Description

The major proportion of human blood DNA is mainly released from host cells or unborn babies, which is often used either as a unique material in testing for genomic variants associated with genetic disorders like trisomy or as a potential candidate in the diagnostic and prognostic approach to unveiling many inflammatory diseases, especially cancer. Nevertheless, a substantial proportion (~1%) of human blood cell-free DNA is non-human origin. This fraction has gained relatively little attention hitherto. With the development of next generation sequencing technology and bioinformatic tools, the origin of these ignored DNA fragments can be identified by alternatively assigning these non-human DNAs to genome of various microorganisms: such analysis reveals that this DNA is a collection of microbiome sequences and includes archaea and other bacteria, viruses, fungi, and even eukaryotes. Subsequently, the value of analyzing these microbial DNAs was illustrated by the discovery that they create unique microbiome signatures that deconvolute healthy controls, patients with cancers even between different cancer types. Further research showed that blood microbiome may even also direct pathogenic roles, mediating the development of acute decompensation of cirrhosis, for instance.

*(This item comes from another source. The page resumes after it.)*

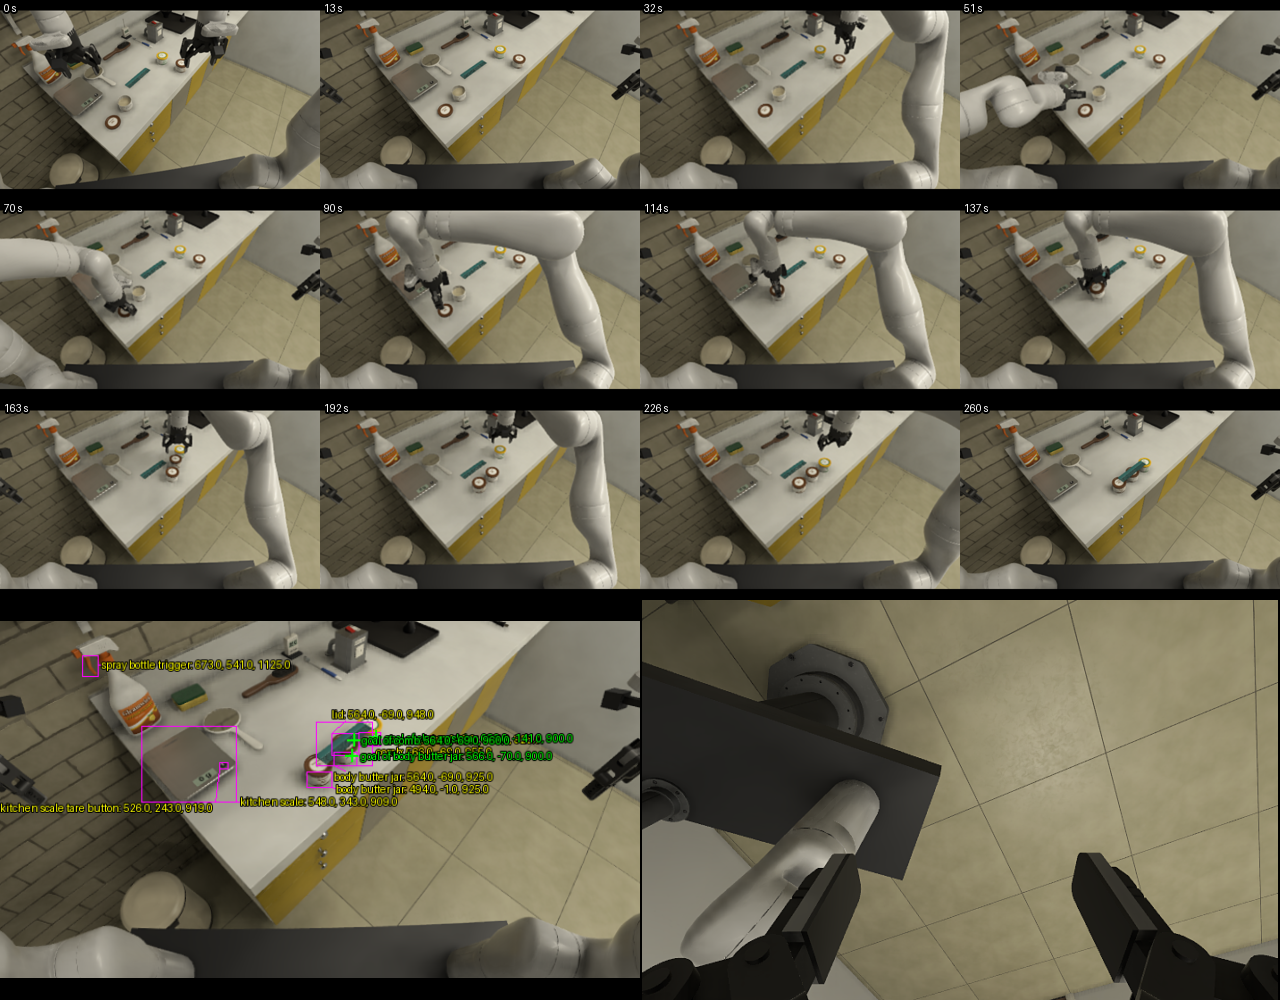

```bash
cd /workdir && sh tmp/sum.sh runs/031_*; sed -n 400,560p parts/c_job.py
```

It is suggested that the blood microbiome may be an internal (blood) niche of overall external microbiome from either gastrointestinal tract, lung tract, oral cavity, or skin sites etc. These external microbiomes can be entirety or partially (e.g., DNA and LPS) transferred into the circulation by different transfer mechanisms, explaining the high sensitivity and specificity of using blood microbiome signature in mirroring disease in these tissues and tract sites. A novel example is the translocation of the gut microbiome via intestinal barrier into circulation by diffusion or transport during nutrition absorption, which is showed to be much faster especially under the injury of intestinal integrity (e.g., chronic stress and metabolic disease). Nevertheless, whether the gastrointestinal (oral and fecal) microbiome serves as a major source in general for blood microbiome remains unexplored so far.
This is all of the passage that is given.